A Challenger Approaches: Details Leak On Next-Gen Wii
According to current info, the Wii's successor (Wii 2?) will contain:
- 8GB of internal flash-based storage
- 25GB optical discs (Nintendo has not stated what types of discs these are)
- HD graphics support
We'll take a Wii 2 but we're hoping for a different color.
Current rumors suggest that the next Nintendo console's controllers will integrate a touch-sensitive display. Presumably this touchpad would function similarly to the second screen on the Nintendo DS. On a full-size console, the touchpad would likely be more versatile, and less likely to require players to look at it. On the DS, the gap between the screens is very small. Gazing between a small device in your hands (say, an iPhone) and a TV ten feet away requires that your eyes refocus, which always requires a small amount of time. It also gets annoying pretty fast.
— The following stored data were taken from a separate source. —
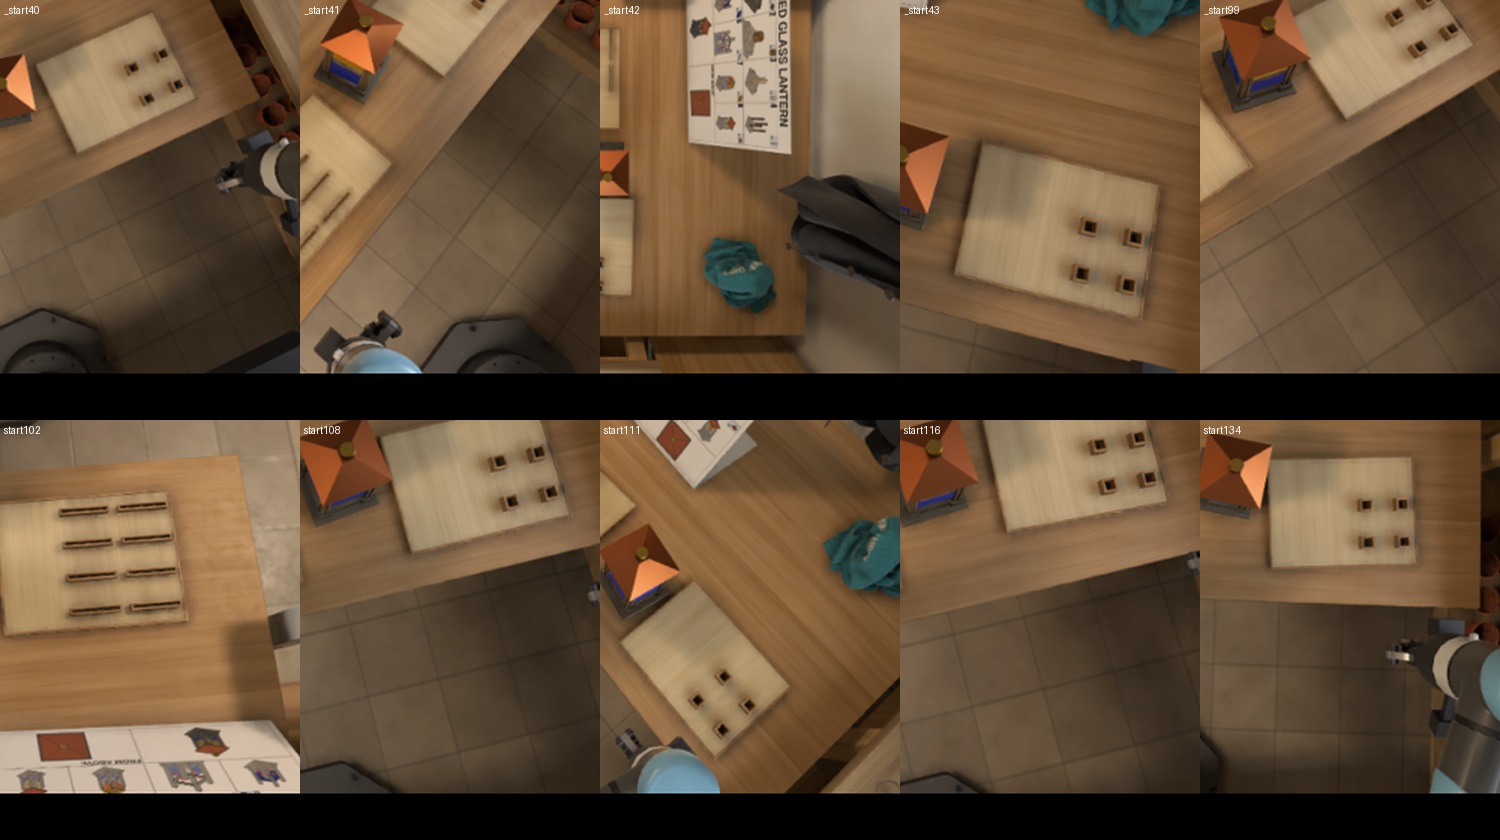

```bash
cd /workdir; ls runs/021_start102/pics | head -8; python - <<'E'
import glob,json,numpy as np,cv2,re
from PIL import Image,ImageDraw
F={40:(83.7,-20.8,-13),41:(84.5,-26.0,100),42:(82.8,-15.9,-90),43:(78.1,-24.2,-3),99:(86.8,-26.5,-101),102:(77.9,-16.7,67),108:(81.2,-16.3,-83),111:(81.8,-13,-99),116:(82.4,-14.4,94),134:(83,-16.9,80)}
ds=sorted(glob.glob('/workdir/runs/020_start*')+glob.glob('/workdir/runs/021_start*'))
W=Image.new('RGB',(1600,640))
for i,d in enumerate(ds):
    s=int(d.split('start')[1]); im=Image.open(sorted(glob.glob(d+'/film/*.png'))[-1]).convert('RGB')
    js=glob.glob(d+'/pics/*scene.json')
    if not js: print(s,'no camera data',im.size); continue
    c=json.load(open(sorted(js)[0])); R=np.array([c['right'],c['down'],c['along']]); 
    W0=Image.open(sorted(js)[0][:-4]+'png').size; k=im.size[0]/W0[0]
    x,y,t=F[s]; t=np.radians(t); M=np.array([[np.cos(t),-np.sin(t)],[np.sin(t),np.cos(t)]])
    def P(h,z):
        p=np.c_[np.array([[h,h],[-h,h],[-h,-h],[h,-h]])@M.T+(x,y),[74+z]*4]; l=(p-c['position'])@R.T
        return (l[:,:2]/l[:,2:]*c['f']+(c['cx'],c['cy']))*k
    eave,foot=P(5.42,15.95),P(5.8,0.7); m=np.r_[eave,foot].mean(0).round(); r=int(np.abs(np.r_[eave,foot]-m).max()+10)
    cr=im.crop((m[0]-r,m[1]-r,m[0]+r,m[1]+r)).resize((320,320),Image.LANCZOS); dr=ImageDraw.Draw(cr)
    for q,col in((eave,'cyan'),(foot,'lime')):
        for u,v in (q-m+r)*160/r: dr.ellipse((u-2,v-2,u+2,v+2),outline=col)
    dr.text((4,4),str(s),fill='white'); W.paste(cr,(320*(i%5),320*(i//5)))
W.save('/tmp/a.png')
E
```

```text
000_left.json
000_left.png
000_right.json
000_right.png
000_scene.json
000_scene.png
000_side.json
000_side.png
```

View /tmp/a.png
Other rumors being batted around include wireless Wii streaming, or being able to stream a game to the controller for remote playing anywhere. We're dubious on that last—it'd require quite a bit of Wiimote redesign, and would ruin the controller's ability to be used for much else.
Based on what we know now, the Wii 2 looks like an evolved, upgraded, and polished Wii. There's no sign that Nintendo intends to go the Kinect route or that the company is going to abandon its visual styling and game focus for more mature themes. If we're slow to criticize such tendencies, it's because the original Wii was mostly regarded as an also-ran until it hit market. While Wii sales have slowed in recent months, Nintendo has still managed to sell some 86 million of them—almost as many as the XBox 360 and Sony PS3 put together.
There's no word yet on hardware. Given the amount of time that's passed since the Wii was introduced, Nintendo could easily roll a faster Wii simply by adjusting clockspeeds on the CPU and GPU. Both the Broadway (CPU) and Hollywood (GPU) were originally built on 90nm technology. These same processors could be built on 40nm (or even 28nm) for a fraction of the power envelope, thus allowing greater speeds.
The better option would be to move away from the existing GPU, at least—Hollywood is a fixed-function GPU, meaning it lacks the programmable features that debuted with NV's G80 GPU. Nintendo, however, moves at its own pace where such things are concerned—we'll have to wait for E3 to get a glimpse of what the new console can do.